01.12.2014

Falls sich jemand wundert, dass es noch keine Neuigkeiten vom L’Occitane / Melvita-Blogger-Event gibt: ich war krank und konnte nicht hinfahren *grummel*

Gerade bei Schon ausprobiert den Bericht gesehen und ich könnte mich immer noch ärgern.

Ansonsten habe ich Muskelkater und blaue Flecken – ich war nämlich gestern bei einem 5-stündigen Training in Sachen Selbstverteidigung. Ich war ja schon immer der Meinung, dass man mir auf eigene Gefahr blöd kommt, aber jetzt habe ich im Notfall auch noch ein paar handfeste „Argumente“. Unterrichtet wurde übrigens Krav Maga, eine Selbstverteidigung, die israelische Wurzeln hat. Ich fand das total klasse, man lernt die Techniken relativ schnell.
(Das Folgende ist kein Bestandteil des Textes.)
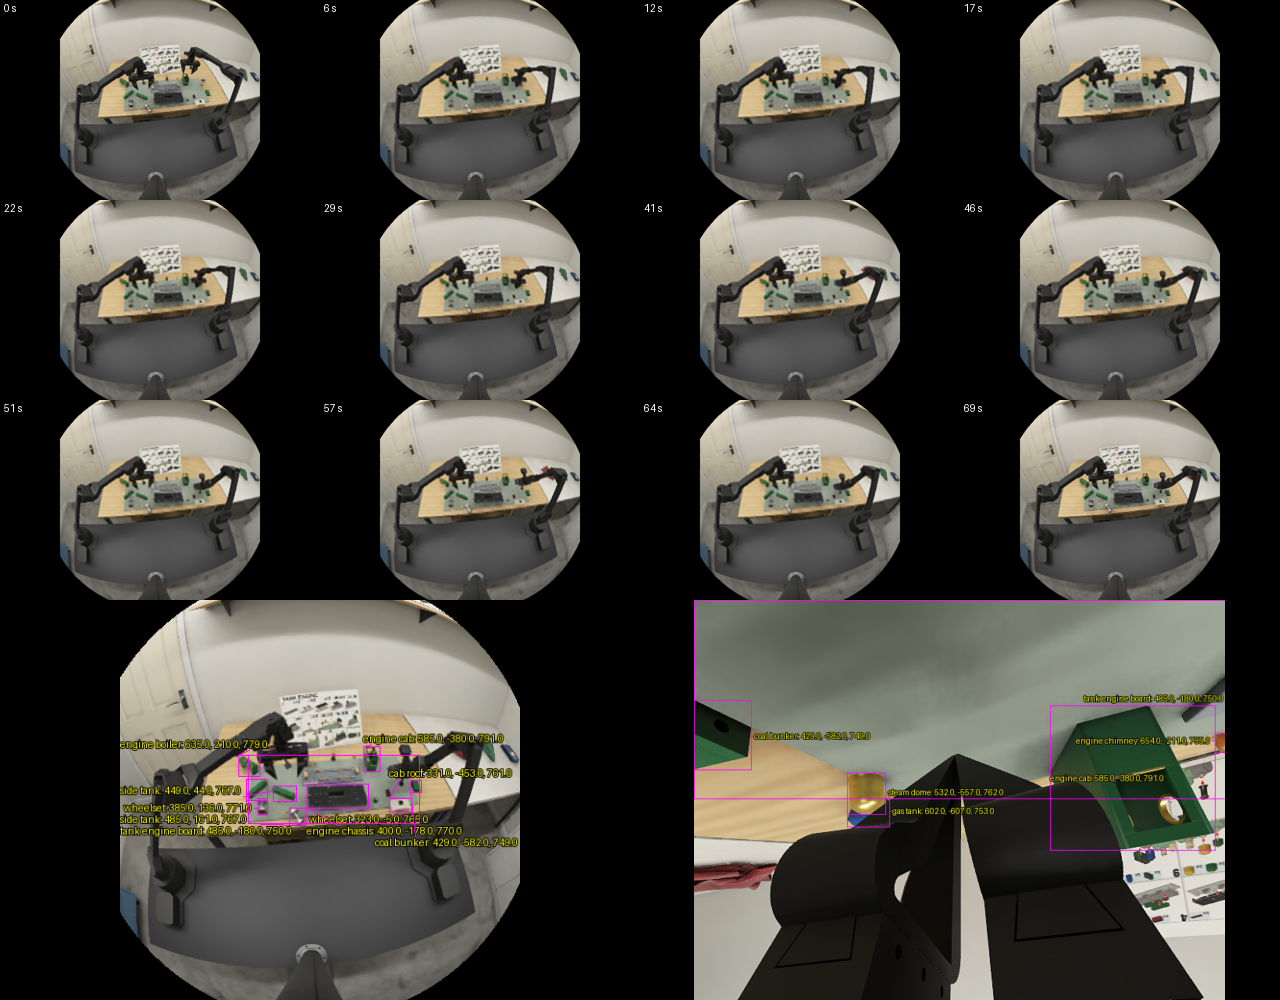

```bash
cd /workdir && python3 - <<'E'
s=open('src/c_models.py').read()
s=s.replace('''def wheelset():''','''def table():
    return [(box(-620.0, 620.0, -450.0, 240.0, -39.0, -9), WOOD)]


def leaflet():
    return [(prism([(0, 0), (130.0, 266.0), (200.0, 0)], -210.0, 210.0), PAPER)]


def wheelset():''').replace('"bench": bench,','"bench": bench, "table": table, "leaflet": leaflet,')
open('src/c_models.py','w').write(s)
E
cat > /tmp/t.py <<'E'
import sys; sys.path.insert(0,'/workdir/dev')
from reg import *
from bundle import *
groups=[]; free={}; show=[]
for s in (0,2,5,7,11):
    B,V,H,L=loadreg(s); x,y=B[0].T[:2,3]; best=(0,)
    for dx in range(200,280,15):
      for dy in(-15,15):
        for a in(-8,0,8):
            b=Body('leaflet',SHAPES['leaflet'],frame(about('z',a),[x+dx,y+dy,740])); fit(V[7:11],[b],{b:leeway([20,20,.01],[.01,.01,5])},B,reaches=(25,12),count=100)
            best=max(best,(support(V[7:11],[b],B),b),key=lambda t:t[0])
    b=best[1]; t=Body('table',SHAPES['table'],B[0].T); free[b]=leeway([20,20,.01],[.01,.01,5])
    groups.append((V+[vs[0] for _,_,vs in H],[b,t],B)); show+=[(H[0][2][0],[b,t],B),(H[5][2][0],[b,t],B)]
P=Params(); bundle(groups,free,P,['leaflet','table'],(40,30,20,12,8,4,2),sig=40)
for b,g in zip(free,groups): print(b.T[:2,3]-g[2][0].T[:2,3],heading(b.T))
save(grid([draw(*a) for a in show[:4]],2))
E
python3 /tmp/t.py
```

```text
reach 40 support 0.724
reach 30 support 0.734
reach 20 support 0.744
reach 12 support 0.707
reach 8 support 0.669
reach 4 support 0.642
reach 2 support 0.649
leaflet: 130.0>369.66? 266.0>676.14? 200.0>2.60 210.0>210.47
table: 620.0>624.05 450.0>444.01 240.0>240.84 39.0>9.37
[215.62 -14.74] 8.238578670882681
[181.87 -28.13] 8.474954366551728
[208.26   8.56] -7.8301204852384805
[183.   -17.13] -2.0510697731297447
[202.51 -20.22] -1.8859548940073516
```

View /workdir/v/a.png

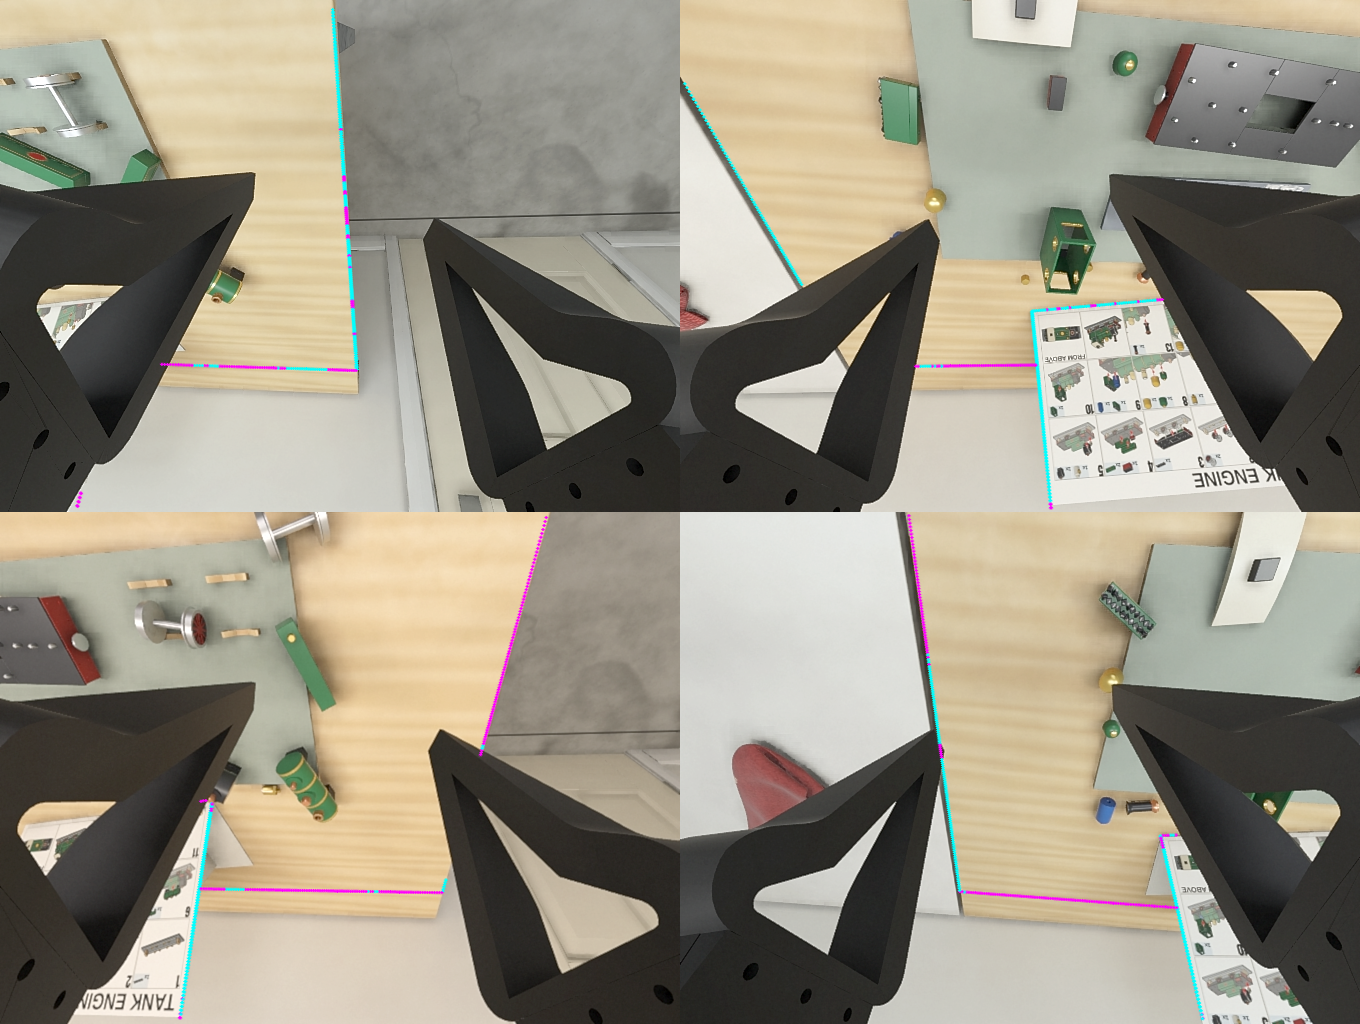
Was natürlich auch an dem tollen Lehrer lag – ein freundliches Hallo an Michael Rüppel von World of Defense. Ich bin immer wieder erstaunt, wie solche 1,95-Kanten bei entsprechendem jahrelangem Training ihre geschätzt 120 kg blitzartig bewegen können.

Auf jeden Fall überlege ich, wie ich nächstes Jahr – wenn dann privat mal alles ordentlich aussortiert ist und wieder Ruhe herrscht und die Wohnung renoviert ist – einen regelmäßigen Krav Maga-Termin unterbringe. Ich bin angefixt.

2 Kommentare

  • Exilberlinerin

    Klingt interessant ! Ich überlege auch immer mal wieder, sowas zu machen. Hihi, ich war gerade auf der Seite von World of Defense, hihi Strassenkampf usw… und Du dann regelmässig Krav Maga machst lernst du sicher auch mehr über Schusswaffen hihi :
    „Vor allem seine Techniken aus den Bereichen Schusswaffen, Messer, Bodenkampf und der Selbstverteidigung machten ihn auch außerhalb von Deutschland bekannt“ Nein nein schon klar, es geht dir um effektive Selbstverteidigung. Find ich super.

  • effektive Selbstverteidigung ist das eine, natürlich gibt es da auch noch einen Fitnessaspekt. Aber so insgeheim finde ich die Vorstellung, „verteidigungsfähig“ zu sein, einfach klasse.